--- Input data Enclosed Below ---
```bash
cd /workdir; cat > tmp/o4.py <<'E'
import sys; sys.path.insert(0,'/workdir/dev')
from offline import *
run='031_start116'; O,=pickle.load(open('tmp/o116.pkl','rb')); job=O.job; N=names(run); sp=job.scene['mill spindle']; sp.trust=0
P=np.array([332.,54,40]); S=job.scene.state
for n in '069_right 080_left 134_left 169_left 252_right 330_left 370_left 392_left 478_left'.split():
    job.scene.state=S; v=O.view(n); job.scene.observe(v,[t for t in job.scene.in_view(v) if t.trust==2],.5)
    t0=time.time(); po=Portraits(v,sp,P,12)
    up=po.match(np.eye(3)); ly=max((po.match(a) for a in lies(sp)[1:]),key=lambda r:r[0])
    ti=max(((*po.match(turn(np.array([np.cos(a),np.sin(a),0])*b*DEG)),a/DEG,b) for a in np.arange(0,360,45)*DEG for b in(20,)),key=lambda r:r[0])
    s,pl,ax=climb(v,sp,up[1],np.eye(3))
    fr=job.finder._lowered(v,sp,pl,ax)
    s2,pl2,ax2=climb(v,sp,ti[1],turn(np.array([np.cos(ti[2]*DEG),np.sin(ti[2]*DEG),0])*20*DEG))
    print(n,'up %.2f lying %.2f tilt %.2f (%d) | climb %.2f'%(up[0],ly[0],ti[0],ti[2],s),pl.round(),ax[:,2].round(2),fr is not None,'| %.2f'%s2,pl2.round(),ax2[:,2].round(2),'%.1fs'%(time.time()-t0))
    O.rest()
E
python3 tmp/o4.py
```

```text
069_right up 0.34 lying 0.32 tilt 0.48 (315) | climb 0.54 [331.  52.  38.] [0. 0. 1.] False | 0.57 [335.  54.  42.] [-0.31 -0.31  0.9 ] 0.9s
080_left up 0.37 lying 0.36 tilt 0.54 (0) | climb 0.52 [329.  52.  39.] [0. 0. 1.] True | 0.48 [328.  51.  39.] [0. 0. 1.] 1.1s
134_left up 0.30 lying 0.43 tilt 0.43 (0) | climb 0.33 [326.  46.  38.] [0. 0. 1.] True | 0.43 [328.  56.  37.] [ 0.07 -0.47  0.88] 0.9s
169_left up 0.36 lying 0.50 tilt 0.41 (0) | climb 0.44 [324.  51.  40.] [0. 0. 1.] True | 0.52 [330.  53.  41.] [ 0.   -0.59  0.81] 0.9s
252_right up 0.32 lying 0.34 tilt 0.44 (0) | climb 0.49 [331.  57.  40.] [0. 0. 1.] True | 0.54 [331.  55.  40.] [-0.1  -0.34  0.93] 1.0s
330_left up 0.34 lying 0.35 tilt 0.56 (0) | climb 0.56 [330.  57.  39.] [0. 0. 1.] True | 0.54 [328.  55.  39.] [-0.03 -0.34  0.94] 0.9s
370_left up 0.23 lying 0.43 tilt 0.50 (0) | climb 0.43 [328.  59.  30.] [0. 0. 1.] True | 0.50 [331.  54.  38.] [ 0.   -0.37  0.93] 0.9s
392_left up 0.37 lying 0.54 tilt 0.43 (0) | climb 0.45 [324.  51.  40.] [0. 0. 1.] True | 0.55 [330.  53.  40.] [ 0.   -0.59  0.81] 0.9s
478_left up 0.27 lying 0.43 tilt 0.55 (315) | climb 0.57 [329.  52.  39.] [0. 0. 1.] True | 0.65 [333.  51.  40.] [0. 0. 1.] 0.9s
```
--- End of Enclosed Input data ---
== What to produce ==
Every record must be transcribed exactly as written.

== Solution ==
```bash
cd /workdir; cat > tmp/o4.py <<'E'
import sys; sys.path.insert(0,'/workdir/dev')
from offline import *
run='031_start116'; O,=pickle.load(open('tmp/o116.pkl','rb')); job=O.job; N=names(run); sp=job.scene['mill spindle']; sp.trust=0
P=np.array([332.,54,40]); S=job.scene.state
for n in '069_right 080_left 134_left 169_left 252_right 330_left 370_left 392_left 478_left'.split():
    job.scene.state=S; v=O.view(n); job.scene.observe(v,[t for t in job.scene.in_view(v) if t.trust==2],.5)
    t0=time.time(); po=Portraits(v,sp,P,12)
    up=po.match(np.eye(3)); ly=max((po.match(a) for a in lies(sp)[1:]),key=lambda r:r[0])
    ti=max(((*po.match(turn(np.array([np.cos(a),np.sin(a),0])*b*DEG)),a/DEG,b) for a in np.arange(0,360,45)*DEG for b in(20,)),key=lambda r:r[0])
    s,pl,ax=climb(v,sp,up[1],np.eye(3))
    fr=job.finder._lowered(v,sp,pl,ax)
    s2,pl2,ax2=climb(v,sp,ti[1],turn(np.array([np.cos(ti[2]*DEG),np.sin(ti[2]*DEG),0])*20*DEG))
    print(n,'up %.2f lying %.2f tilt %.2f (%d) | climb %.2f'%(up[0],ly[0],ti[0],ti[2],s),pl.round(),ax[:,2].round(2),fr is not None,'| %.2f'%s2,pl2.round(),ax2[:,2].round(2),'%.1fs'%(time.time()-t0))
    O.rest()
E
python3 tmp/o4.py
```

```text
069_right up 0.34 lying 0.32 tilt 0.48 (315) | climb 0.54 [331.  52.  38.] [0. 0. 1.] False | 0.57 [335.  54.  42.] [-0.31 -0.31  0.9 ] 0.9s
080_left up 0.37 lying 0.36 tilt 0.54 (0) | climb 0.52 [329.  52.  39.] [0. 0. 1.] True | 0.48 [328.  51.  39.] [0. 0. 1.] 1.1s
134_left up 0.30 lying 0.43 tilt 0.43 (0) | climb 0.33 [326.  46.  38.] [0. 0. 1.] True | 0.43 [328.  56.  37.] [ 0.07 -0.47  0.88] 0.9s
169_left up 0.36 lying 0.50 tilt 0.41 (0) | climb 0.44 [324.  51.  40.] [0. 0. 1.] True | 0.52 [330.  53.  41.] [ 0.   -0.59  0.81] 0.9s
252_right up 0.32 lying 0.34 tilt 0.44 (0) | climb 0.49 [331.  57.  40.] [0. 0. 1.] True | 0.54 [331.  55.  40.] [-0.1  -0.34  0.93] 1.0s
330_left up 0.34 lying 0.35 tilt 0.56 (0) | climb 0.56 [330.  57.  39.] [0. 0. 1.] True | 0.54 [328.  55.  39.] [-0.03 -0.34  0.94] 0.9s
370_left up 0.23 lying 0.43 tilt 0.50 (0) | climb 0.43 [328.  59.  30.] [0. 0. 1.] True | 0.50 [331.  54.  38.] [ 0.   -0.37  0.93] 0.9s
392_left up 0.37 lying 0.54 tilt 0.43 (0) | climb 0.45 [324.  51.  40.] [0. 0. 1.] True | 0.55 [330.  53.  40.] [ 0.   -0.59  0.81] 0.9s
478_left up 0.27 lying 0.43 tilt 0.55 (315) | climb 0.57 [329.  52.  39.] [0. 0. 1.] True | 0.65 [333.  51.  40.] [0. 0. 1.] 0.9s
```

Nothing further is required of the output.